The study model necessarily ignores important variables that might explain morbidity and mortality, the authors noted.

"It seems likely that there is an unmeasured confounder that both explains why a patient might develop an elevation in their creatinine level after a contrast-enhanced CT and also might be at greater risk for major adverse events in the following year, namely, in some way the patients are sicker and thus more predisposed to both acute kidney injury and the major adverse events," they wrote.

The issue cannot be easily resolved with an observational study. The current study, for example, could not randomize two groups of patients undergoing CT because those who have CT with contrast and without contrast are two very different cohorts, Mitchell said. What the researchers did do was compare a heterogeneous group of patients who underwent contrast-enhanced CT with patients who underwent invasive coronary angiography, who presumably had more heart disease and did have higher rates of hypertension and other risk factors. Catheterization data are relatively easy to get.

"They all see a cardiologist, they all have follow-up, but it's not the most common procedure," Mitchell said.

Only about 2 million patients a year undergo invasive angiography, versus about 70 million CT scans. More-similar groups of patients are needed for comparison in future studies.

Editorial agrees on challenges

In an accompanying editorial (pp. 275-276), Dr. Richelle Cooper from the University of California, Los Angeles (UCLA) listed key questions that need to be answered before a link can be established between contrast use, creatinine levels, and adverse events, including the following:

  • When is a change in creatinine level after contrast simply a random fluctuation, and when does it indicate true renal impairment?
  • When there is true renal impairment, how often is it clinically important, and how often does it lead to severe long-term adverse outcomes?
  • When there is apparent renal injury after contrast, are there other factors that could cause it?

"Creatinine is an insensitive marker of a moving target," agreed Mitchell. "So if I'm relying on creatinine to tell me who is at risk of acute kidney injury, I think that's pretty outdated. The problem is we don't have an alternative, and why would we change what we do unless there is an outcome problem? If you have a change in a laboratory measurement, who cares? What matters is, do people get sick because of it?"

One problem Mitchell said can be solved going forward is the issue of randomizing two very similar groups of patients; ideas are being lined up for a future study she hopes to announce soon. And each successive study will help clarify the role of iodinated contrast in subsequent adverse events. Even turf plays a role in the wide-ranging controversy about the cause of acute kidney injury, she said.

"The nephrology literature by and large says that contrast-induced nephropathy is a key cause -- that it ranks in the top 10 causes of acute kidney injury, at least in hospitalized patients," Mitchell said.

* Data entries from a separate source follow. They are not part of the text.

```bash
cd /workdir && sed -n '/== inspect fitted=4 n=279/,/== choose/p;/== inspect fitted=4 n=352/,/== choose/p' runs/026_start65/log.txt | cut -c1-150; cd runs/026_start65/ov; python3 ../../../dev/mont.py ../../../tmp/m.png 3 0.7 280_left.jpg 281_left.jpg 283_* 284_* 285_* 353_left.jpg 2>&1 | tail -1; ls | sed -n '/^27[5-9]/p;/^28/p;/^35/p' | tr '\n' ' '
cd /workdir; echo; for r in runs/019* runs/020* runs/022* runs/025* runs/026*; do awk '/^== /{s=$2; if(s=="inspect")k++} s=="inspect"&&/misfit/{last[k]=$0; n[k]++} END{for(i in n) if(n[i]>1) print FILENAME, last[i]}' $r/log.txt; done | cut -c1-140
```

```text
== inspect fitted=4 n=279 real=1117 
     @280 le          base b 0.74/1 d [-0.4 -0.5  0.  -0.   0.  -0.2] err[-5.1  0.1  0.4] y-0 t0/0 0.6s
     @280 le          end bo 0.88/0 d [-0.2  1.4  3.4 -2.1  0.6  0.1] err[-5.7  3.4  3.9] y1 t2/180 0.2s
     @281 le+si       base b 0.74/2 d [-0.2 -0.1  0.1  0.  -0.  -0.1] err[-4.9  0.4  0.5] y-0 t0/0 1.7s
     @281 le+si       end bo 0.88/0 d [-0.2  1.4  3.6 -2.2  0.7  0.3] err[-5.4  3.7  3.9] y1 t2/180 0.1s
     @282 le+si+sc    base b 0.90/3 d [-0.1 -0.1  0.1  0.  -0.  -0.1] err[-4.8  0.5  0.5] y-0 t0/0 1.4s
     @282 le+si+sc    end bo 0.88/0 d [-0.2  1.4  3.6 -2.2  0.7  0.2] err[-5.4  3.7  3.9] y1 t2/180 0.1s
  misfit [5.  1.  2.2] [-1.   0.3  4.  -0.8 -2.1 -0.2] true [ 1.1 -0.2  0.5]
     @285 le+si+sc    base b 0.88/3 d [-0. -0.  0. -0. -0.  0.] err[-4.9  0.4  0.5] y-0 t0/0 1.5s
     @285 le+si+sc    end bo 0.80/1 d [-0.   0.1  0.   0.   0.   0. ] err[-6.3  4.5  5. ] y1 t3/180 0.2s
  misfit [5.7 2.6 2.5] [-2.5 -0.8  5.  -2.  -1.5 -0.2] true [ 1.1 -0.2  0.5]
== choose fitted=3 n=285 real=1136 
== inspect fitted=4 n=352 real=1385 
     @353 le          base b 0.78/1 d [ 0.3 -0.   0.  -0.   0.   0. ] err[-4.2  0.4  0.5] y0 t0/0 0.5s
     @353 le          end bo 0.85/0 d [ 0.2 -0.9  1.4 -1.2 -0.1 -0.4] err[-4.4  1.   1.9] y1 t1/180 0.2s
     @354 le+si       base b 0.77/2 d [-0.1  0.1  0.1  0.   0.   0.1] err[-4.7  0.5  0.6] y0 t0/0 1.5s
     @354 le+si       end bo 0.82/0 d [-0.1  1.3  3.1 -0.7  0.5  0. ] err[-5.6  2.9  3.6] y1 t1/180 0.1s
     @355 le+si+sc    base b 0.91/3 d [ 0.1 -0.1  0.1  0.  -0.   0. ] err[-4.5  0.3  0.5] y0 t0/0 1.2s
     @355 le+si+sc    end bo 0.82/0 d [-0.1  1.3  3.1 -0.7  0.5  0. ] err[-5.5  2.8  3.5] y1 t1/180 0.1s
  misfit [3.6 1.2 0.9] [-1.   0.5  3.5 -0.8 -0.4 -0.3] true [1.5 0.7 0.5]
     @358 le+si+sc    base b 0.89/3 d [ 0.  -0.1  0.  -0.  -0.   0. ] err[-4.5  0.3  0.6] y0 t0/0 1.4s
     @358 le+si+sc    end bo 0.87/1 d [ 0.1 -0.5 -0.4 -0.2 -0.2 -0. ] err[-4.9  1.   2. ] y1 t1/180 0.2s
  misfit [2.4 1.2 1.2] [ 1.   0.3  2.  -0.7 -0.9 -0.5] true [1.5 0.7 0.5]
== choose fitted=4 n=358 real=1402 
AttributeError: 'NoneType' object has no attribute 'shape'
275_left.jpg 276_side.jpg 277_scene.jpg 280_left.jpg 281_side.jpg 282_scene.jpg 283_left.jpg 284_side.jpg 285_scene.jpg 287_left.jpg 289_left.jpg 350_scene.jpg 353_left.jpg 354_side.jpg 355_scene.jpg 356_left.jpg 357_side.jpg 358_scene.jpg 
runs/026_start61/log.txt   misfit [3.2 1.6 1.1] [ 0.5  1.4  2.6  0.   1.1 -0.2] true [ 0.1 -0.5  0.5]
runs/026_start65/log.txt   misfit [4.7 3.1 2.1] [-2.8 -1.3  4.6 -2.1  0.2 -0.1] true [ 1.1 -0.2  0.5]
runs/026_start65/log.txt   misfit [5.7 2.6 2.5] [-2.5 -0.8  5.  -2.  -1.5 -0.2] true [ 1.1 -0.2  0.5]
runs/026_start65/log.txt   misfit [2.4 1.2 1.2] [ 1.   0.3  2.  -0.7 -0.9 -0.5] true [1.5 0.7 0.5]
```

But "the radiology literature says we're not sure it really exists."

Therefore, as the editorial notes, the true goal "is to define the circumstances in which the benefits of contrast-enhanced CT outweigh the risks of harm," Cooper wrote. "This may be accomplished even though questions about nephropathy and whether there is any association with nonrenal major adverse events in the following year remain unanswered."

"There is a big difference between a transient bump in the creatinine level, permanent kidney injury, renal failure, and a shorter and less comfortable life," Cooper continued. "Clearly, there is still a long way to go in determining how contrast imaging affects overall outcomes and the lives of the recipients."